Sur les 70% ci-dessus, le Top 4 (Facebook n’était pas encore pris en compte) réalisait 57,5% du total annuel, et 6 autres sites les 12,5% restants.

À partir de 2009, Facebook arrive dans le Top 5, qui génère 63% du total annuel en 2009, 65,5% en 2010, et, selon les prévisions, 67,7% en 2011 et 72% en 2012.

Mais si l’on ventile ce Top 5 entre Google d’une part, et Yahoo! + Facebook + Microsoft + AOL de l’autre, nous obtenons les résultats suivants :

  • Parts du marché publicitaire du Top 5 en 2009 : 63%, dont 34,8% pour Google et 28,2% pour le cumul des 4 autres
  • Parts du marché publicitaire du Top 5 en 2010 : 65,5%, dont 38,5% pour Google et 27% pour le cumul des 4 autres
  • Parts prévisionnelles du marché publicitaire du Top 5 en 2011 : 67,7%, dont 40,8% pour Google et 26,9% pour le cumul des 4 autres
  • Parts prévisionnelles du marché publicitaire du Top 5 en 2012 : 72%, dont 44,9% pour Google et 27,1% pour le cumul des 4 autres

Conclusion

En dépit de l’obstination de Redmond pour tenter de récupérer par tous les moyens le terrain perdu (rappelez-vous Netscape…), c’est Google seul qui devrait réaliser dès cette année 40% des parts de marché dans la pub, alors qu’au mieux (et en forçant les choses avec un cumul Microsoft + Facebook + Yahoo! + AOL), non seulement Microsoft stagne autour de 27%, mais régresse même en prévision.

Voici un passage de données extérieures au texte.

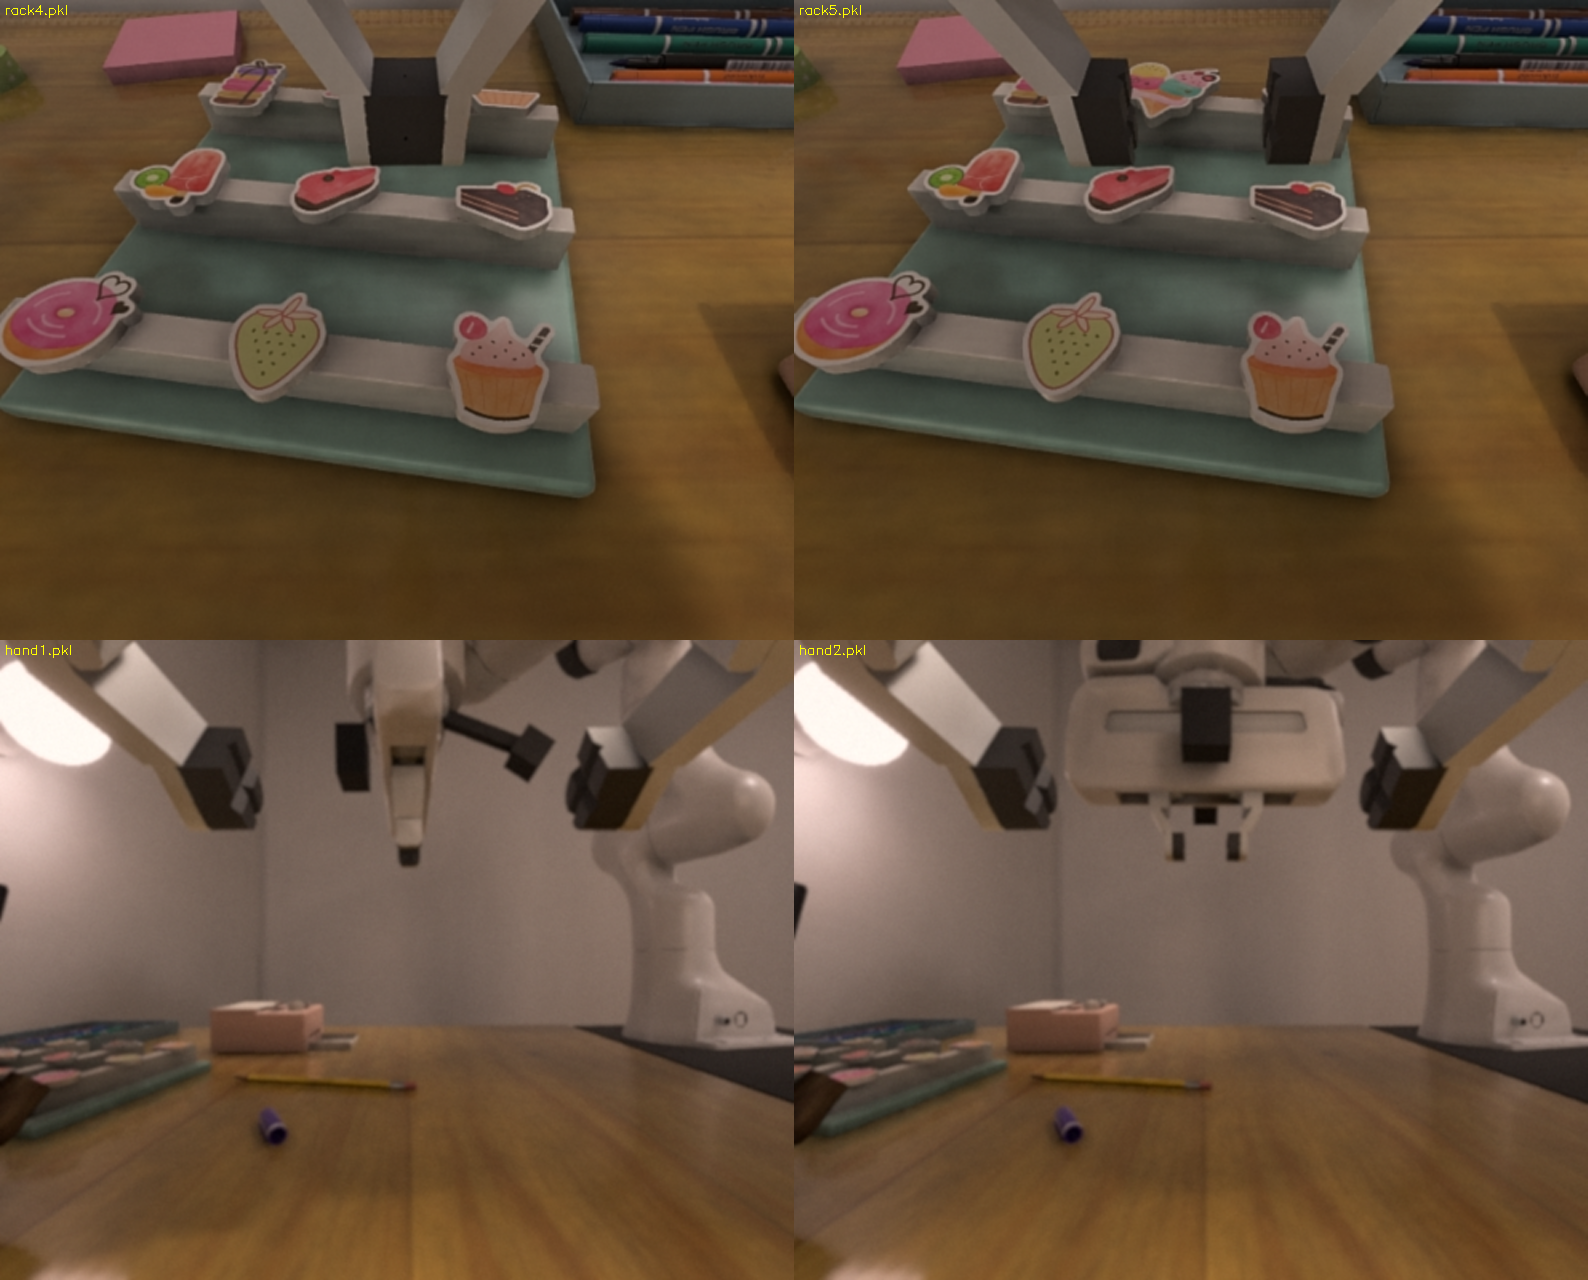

Vous allez me dire qu’il y en a beaucoup qui aimeraient stagner ou régresser à ce niveau-là, mais je me contente d’analyser le plan 10, 20, 30, 40 dont le quatrième point était sans aucun doute le plus important pour Steve Ballmer : celui de générer davantage de revenus en atteignant 40% des parts de marché dans la pub en ligne. Or, ironie du sort, Google progresse constamment et réalisera cette année l’objectif de Microsoft, qui devra se contenter – si tout va bien et à un horizon indéfini – d’atteindre 30% dans le meilleur des cas, malgré une concentration toujours plus forte des parts de marché aux mains du Top 5.

Donc, de ce point de vue, Microsoft a échoué.